Coûts cachés de l’alimentation ?
On met les pieds dans l’plat !

Le Green Deal Cantines Durables, initié par la Wallonie en 2019, a fêté ses 5 ans ce mercredi 7 février 2024 à Namur. A cette occasion, plus de 150 acteur.rice.s se sont réunis autour de la question des coûts cachés de l’alimentation. En effet, la dynamique des cantines durables fait partie des solutions pour transformer nos modèles de production et de consommation actuels en modèles plus vertueux. Expérimenté depuis deux ans avec plus de 200 cantines, un coup de pouce financier permet de relocaliser les assiettes tout en garantissant des prix justes : accessibles pour les usagers des cantines et rémunérateurs pour les producteurs locaux qui les fournissent.

Découvrez à travers cet article d’information les grands moments de la journée.

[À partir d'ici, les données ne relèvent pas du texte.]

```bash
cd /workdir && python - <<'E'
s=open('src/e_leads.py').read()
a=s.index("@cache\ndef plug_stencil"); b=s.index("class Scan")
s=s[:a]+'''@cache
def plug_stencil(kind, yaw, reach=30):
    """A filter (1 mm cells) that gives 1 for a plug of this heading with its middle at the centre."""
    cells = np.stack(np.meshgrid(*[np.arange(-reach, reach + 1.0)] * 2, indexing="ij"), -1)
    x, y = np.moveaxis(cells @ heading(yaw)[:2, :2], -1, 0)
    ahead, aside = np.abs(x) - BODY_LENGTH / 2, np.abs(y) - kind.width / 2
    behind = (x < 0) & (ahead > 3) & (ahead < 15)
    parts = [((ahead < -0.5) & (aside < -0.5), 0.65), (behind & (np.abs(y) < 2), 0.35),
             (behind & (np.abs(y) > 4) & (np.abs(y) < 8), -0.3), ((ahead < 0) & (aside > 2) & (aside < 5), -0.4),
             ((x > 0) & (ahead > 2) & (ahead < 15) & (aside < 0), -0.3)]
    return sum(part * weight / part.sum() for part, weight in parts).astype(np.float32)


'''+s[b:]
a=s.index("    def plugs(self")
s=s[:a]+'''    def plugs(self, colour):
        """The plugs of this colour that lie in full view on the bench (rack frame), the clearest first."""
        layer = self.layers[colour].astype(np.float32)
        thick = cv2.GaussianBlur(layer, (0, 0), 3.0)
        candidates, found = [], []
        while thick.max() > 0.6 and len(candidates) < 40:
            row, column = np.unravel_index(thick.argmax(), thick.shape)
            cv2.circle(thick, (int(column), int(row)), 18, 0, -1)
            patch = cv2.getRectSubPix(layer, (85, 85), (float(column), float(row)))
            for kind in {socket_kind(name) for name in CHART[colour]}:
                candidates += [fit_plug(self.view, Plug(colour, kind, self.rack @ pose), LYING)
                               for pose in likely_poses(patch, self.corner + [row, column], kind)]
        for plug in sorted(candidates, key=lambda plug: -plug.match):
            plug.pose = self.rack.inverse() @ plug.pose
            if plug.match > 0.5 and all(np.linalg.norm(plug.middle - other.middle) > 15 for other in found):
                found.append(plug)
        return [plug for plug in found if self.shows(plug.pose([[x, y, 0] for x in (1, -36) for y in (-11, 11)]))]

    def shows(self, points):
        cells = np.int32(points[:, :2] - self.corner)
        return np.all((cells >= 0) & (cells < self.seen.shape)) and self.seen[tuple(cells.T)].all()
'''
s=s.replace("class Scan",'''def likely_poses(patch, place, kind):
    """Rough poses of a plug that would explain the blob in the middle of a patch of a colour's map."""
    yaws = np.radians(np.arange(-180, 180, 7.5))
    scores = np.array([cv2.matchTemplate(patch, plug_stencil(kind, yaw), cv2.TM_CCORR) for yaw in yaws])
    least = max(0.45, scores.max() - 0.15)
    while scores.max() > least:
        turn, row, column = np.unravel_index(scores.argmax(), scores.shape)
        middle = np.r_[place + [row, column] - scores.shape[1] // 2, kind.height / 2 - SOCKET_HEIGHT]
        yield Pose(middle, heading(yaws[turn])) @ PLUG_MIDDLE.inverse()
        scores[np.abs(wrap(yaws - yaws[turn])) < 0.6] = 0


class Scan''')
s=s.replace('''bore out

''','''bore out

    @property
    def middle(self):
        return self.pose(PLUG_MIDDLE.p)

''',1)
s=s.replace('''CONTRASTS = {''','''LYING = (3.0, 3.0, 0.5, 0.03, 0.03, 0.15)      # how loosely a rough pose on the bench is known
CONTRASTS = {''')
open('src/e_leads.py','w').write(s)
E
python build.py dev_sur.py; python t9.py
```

Une ouverture articulée autour des 5 bougies du Green Deal Cantines Durables

Cinq ans plus tôt, début janvier 2019, le coup d’envoi du Green Deal Cantines Durables était lancé, accueillant dans la dynamique une quarantaine de collectivités. Aujourd’hui, ce ne sont pas moins de 351 d’entre elles qui ont marqué leur volonté d’aller vers une alimentation durable : une mobilisation d’ampleur rendue possible grâce au soutien de la Wallonie, de ses autorités et de son administration avec l’appui de la Direction du Développement durable du SPW.

Pour fêter ces 5 années d’existence et introduire la journée, nous avons souhaité mettre en avant 5 fiertés qui illustrent le travail mené à travers le Green Deal Cantines Durables.

Une communauté forte de profils variés !

Au-delà des cantines, de nombreux.ses. acteur.rice.s gravitent autour du projet et facilitent la transition : au total le projet mobilise plus de 500 acteur.rice.s dont une dizaine de cuisines centrales et services de restauration, une vingtaine de communes/CPAS/provinces du territoire et plus de 80 acteur.rice.s de l’approvisionnement.

Ensemble, ces personnes forment la communauté Green Deal : une communauté riche de ses profils variés permettant de nombreux échanges et l’émergence de bonnes pratiques au bénéfice de tou.te.s.

Merci à vous pour cette incroyable aventure pour laquelle vous avez répondu présent !

Une reconnaissance des efforts consentis

Un an plus jeune que le Green Deal, le Label Cantines Durables avait vu le jour le 7 février 2020, à la veille d’une période particulièrement difficile pour les cantines, la pandémie de covid-19.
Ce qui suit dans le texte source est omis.